Afghanistan is still rife with civil war. America cannot outright defeat the Taliban, and now ISIS has gotten involved. America’s sole purpose is to hold the fragile Afghan government together. This has become an increasingly challenging task. Corruption and despotism are still strong in Afghanistan. Like Iraq, Afghanistan is a violent and divided country with little prospect of seeing peaceful days anytime soon.

In 2011, the US and its allies intervened in Libya. What began as a no-fly zone against the Libyan air force escalated into full-blown regime change against Muammar Ghadafi. The intent to establish a pro-US democracy has failed horribly. Libya is still in civil war, with two effective governments battling for supremacy based in Tripoli and Tobruk. Violence and war is the everyday reality of Libyan life. Many thousands of civilians have suffered and will continue to suffer.

American intervention in Syria has also taken quite a toll. While Syria is a more nuanced conflict, American strikes have claimed an untold amount of civilian lives. While civilians are also killed by Syrian troops, rebels, and Russian strikes, the US is equally culpable in Syria’s suffering.

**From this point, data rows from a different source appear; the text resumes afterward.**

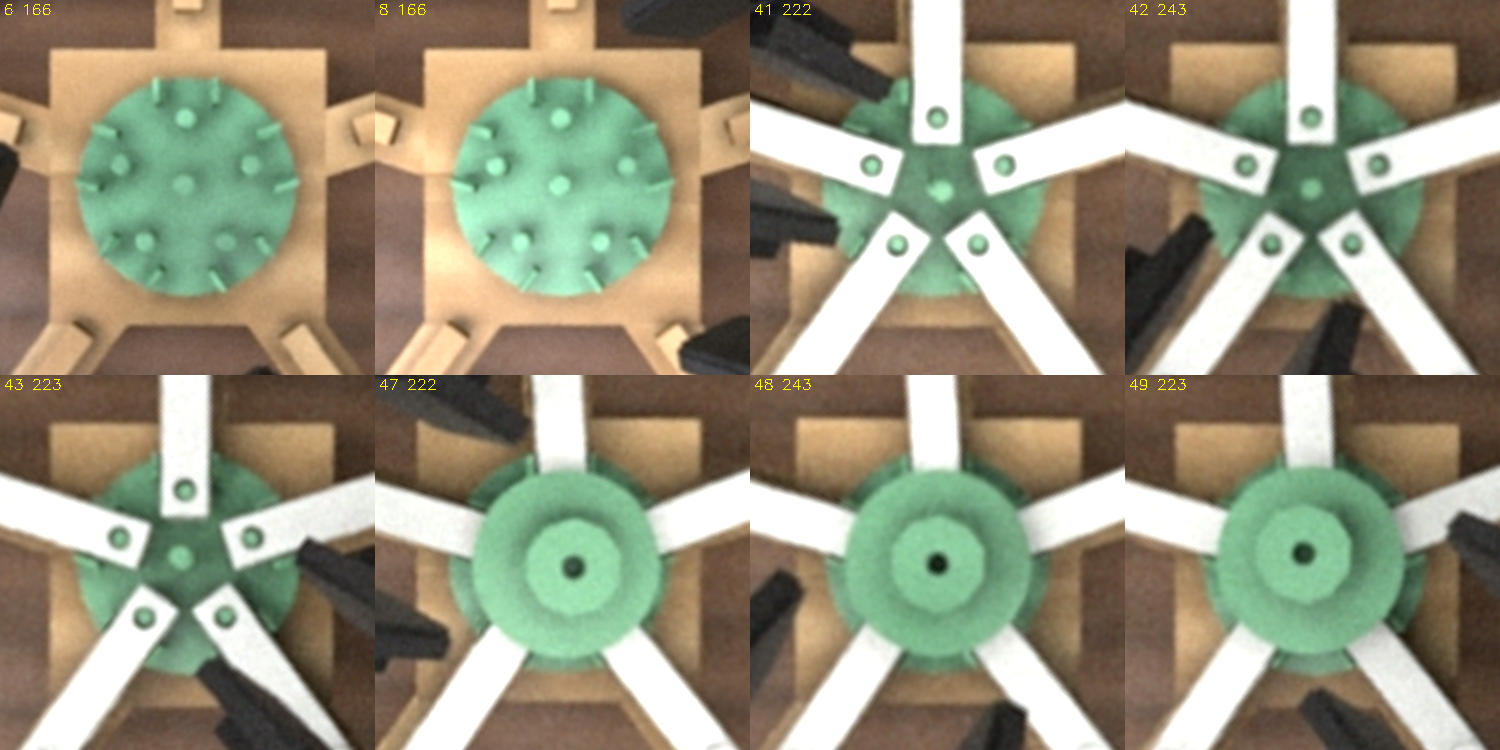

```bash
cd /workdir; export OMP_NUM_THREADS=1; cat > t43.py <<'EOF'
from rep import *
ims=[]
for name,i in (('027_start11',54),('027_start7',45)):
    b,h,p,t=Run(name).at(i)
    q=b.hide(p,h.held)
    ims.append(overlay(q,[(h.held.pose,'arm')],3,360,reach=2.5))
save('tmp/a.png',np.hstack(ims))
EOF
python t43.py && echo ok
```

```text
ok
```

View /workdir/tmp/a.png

America has escalated its presence in Syria, continuing to supply aid to jihadist rebel groups. America now has de-facto ground forces in Syria as well, supposedly to fight ISIS. Even more Americans are in harm’s way, for a war that has little to do with American security.

What do we learn from war, ultimately? How can we as a species kill so many of each other, cause so much pain and hatred, and never learn how to move on. How many soldiers need to die? How many soldiers need to be maimed and traumatized for life? How many parents need to bury their children? How many innocent civilians need to perish and suffer? How long will it be until we fight another war to achieve the peace we find so elusive?

What lessons should we learn this Memorial Day? Do we continue to use our fallen soldiers to argue for more war? Do we argue for more destruction and death? Or should we recognize that our war dead have become victims. Can we at last honor our dead by recognizing the horror of war and commit to ending it once and for all?

We should all pay respects to the dead, both soldiers and civilians. The best way to honor the memory of the fallen is by saving those still alive. How should we support our troops this Memorial Day? End the wars, bring them home.